Of course, there is no certainty that other indexes on bonds and foreign assets, or individual stocks will behave as nicely with this kind of trend signal as the S&P 500 did, but the broader the index, the more likely it behave similarly, we would think.

In all cases using moving averages, there is a lag, resulting in you joining an up move a bit late and exiting a down move late too, but moving averages are trend followers, which makes long-term averages good friends when seeking multi-year rides.

Our last article reviewed several key asset category funds, country funds and bond funds in terms of the relationship of their 40-week average (200-days), 20-week average, and the most recent closing price, to see which might be indicating intermediate-term upward or downward trending.

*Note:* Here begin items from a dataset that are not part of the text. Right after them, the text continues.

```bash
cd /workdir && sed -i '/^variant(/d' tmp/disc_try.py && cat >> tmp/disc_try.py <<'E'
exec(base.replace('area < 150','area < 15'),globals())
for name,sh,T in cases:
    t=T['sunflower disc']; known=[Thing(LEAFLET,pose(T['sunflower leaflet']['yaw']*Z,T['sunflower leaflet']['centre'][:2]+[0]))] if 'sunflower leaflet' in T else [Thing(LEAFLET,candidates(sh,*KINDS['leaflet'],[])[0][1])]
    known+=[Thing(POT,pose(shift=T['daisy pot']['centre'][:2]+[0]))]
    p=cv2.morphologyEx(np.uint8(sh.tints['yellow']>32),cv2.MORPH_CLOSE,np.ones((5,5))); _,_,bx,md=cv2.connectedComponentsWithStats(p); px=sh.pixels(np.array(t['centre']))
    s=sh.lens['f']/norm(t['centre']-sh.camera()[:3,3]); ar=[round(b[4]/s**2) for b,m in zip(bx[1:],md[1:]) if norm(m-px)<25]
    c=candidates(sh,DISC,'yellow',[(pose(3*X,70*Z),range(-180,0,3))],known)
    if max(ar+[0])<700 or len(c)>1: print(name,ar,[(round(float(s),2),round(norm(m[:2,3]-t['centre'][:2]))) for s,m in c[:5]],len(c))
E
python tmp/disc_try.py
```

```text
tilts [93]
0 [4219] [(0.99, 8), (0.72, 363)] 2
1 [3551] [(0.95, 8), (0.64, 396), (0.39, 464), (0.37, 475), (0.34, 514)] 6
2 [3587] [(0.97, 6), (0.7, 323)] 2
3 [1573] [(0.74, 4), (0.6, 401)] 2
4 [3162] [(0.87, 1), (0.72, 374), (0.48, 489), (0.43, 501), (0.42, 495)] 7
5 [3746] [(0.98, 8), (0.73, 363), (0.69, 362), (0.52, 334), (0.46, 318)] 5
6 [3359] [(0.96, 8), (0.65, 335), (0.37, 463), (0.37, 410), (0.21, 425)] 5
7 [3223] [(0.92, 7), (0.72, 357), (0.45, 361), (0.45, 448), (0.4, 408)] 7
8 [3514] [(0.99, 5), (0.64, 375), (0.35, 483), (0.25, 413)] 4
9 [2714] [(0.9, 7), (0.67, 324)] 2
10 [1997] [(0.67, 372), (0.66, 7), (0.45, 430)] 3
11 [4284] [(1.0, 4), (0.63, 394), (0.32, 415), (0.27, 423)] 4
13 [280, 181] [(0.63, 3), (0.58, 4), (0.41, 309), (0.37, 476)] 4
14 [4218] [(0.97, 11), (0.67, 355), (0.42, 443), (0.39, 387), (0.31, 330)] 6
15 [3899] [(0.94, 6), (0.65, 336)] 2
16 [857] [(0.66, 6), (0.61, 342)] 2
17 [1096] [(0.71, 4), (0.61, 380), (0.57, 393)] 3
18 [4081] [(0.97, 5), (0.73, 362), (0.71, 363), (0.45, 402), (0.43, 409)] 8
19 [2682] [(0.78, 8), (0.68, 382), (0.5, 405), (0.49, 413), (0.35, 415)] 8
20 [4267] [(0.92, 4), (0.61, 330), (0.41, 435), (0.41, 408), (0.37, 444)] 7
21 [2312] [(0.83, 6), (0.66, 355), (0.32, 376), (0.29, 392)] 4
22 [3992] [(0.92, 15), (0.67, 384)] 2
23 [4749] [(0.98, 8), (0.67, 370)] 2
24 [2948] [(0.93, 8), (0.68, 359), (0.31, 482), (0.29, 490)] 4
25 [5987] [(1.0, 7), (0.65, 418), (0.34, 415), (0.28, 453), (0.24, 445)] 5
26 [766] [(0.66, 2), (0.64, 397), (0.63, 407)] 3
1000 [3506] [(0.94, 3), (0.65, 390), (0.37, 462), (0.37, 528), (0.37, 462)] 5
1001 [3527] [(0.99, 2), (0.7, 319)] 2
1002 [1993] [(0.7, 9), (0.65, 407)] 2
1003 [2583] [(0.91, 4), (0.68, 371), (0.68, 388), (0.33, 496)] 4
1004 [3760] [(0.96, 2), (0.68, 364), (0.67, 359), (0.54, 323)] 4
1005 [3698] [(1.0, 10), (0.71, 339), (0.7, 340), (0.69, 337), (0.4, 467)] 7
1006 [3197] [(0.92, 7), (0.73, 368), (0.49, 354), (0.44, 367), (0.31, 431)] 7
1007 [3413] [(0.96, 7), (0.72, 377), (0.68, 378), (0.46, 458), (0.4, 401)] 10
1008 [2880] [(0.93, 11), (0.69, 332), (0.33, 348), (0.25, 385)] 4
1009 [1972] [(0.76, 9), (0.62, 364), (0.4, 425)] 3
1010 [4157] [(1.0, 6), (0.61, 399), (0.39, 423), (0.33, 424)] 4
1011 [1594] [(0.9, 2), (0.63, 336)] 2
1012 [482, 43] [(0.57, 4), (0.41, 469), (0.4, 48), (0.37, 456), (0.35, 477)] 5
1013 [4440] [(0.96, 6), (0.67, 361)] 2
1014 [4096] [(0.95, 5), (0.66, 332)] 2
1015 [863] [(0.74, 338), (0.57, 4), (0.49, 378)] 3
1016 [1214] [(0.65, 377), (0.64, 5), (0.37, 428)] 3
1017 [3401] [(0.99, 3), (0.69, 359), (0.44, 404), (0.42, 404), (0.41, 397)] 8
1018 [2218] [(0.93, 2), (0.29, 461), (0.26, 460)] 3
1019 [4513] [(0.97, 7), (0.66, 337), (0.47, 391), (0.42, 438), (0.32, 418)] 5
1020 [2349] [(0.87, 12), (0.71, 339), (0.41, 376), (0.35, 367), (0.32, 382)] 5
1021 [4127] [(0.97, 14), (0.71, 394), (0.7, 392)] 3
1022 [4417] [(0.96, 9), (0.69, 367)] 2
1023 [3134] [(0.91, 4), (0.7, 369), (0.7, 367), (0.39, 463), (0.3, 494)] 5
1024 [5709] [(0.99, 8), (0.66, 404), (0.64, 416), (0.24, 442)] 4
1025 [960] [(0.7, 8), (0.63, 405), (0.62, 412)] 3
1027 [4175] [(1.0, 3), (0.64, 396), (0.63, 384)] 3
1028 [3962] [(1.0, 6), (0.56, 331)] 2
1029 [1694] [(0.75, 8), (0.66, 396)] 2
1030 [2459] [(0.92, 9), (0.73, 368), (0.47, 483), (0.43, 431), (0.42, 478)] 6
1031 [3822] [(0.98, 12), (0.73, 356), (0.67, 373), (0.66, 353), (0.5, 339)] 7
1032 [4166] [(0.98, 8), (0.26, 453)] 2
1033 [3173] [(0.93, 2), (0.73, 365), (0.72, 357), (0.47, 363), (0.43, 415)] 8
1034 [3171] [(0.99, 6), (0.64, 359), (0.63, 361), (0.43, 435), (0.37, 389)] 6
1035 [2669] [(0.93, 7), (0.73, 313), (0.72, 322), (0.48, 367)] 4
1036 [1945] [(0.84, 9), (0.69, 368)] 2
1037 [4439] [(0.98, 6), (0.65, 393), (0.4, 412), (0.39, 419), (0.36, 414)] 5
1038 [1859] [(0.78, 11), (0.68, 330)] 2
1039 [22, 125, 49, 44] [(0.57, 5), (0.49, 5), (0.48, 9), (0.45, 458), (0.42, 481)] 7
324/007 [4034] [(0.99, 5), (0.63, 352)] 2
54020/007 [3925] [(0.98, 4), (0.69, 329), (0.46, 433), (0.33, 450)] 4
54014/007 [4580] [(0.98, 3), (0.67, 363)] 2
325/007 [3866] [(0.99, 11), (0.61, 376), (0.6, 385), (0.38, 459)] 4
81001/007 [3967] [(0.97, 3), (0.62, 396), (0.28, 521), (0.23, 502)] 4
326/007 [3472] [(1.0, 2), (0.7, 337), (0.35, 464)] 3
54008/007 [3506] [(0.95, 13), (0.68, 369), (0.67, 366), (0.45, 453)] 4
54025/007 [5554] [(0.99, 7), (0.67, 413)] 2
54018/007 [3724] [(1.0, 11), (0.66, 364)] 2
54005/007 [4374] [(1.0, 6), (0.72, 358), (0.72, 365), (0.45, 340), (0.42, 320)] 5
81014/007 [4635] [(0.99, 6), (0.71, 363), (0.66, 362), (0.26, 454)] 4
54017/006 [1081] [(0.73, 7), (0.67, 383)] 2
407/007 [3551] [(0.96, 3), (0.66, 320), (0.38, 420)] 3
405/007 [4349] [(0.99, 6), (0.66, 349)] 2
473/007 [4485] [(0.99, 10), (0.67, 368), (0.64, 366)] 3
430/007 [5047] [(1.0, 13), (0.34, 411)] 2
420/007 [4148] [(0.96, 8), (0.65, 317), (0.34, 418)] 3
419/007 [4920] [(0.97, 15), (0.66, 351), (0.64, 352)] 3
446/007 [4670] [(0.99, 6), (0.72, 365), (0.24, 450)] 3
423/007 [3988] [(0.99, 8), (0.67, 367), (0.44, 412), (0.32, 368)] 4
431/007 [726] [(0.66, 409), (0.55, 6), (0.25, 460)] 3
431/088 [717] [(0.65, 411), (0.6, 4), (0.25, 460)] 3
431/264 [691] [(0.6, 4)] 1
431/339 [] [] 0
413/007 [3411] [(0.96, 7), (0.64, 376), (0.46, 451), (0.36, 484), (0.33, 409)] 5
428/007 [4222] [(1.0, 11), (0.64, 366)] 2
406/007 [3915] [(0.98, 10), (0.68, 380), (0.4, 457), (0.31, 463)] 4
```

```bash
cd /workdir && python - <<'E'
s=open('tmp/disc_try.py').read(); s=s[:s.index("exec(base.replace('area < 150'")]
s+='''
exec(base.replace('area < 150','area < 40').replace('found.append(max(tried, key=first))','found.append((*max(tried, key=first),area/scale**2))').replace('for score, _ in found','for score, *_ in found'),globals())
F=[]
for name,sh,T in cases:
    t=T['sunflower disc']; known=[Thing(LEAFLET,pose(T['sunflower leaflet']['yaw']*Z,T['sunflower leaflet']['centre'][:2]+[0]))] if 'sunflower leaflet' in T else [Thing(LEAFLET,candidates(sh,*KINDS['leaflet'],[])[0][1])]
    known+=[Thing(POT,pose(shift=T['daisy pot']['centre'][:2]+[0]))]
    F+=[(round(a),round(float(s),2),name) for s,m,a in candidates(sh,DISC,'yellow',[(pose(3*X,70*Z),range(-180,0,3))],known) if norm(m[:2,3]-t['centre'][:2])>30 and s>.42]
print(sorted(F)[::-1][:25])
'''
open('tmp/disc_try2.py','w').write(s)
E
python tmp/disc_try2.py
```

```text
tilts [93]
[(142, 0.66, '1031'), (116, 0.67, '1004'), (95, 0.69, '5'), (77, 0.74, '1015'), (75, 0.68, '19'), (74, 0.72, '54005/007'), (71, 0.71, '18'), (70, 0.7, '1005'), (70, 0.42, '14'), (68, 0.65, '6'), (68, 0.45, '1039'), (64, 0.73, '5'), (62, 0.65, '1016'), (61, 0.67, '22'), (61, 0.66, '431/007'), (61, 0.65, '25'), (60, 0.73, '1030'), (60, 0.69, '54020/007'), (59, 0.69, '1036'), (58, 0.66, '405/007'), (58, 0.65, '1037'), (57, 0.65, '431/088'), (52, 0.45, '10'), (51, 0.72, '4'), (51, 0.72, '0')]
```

We did that by eye, one at a time, since there were only a couple of dozen. However, there are over 800 funds and over 8,000 stocks which makes timely visual inspection of them all impractical. So, we programmed a simple computer screen to review all ETFs and all US stocks using the same criteria.

We asked the computer to find ETFs with minimum assets and trading volume, where the longer and shorter moving average had recent positive (upward slopes), where the shorter average was above the longer average, and where the most recent closing price was at least 95% of each of those moving averages.

We ran the filter using three different sets of averages: 52 and 26 weeks; 40 and 20 weeks; and 26 and 13 weeks. The test found 270 non-short ETFs with at least $1 million of daily trading volume and at least $100 million in market-cap as our search universe. Of those 270, we had these price action results:

Search Results:

For the 52-week/26-week screen, we found 21 of 270 ETFs passed. All were bonds funds, except for a bio-tech fund and gold funds.


For the 40-week/20-week screen, we found 17 of 27o ETFs passed. All were bond funds.


For the 26-week/13-week screen, we found 97 of 270 ETFs passed. Of those, 16 were bond funds and 81 were non-bond funds (stock funds, currency funds, and commodity funds).

Conservative investors with high focus on capital preservation and loss avoidance, may find the 52/26 or 40/20 screen most helpful. Aggressive investors (really traders) willing to enter and exit more frequently, may find the 26/13 screen provides useful information.

Whatever method you use to find opportunities; price action, fundamentals or valuation; persistent trailing stop losses (using percentages) are an important way to cut losses while letting profits run — particularly in these times of high volatility and government policy twists and turns.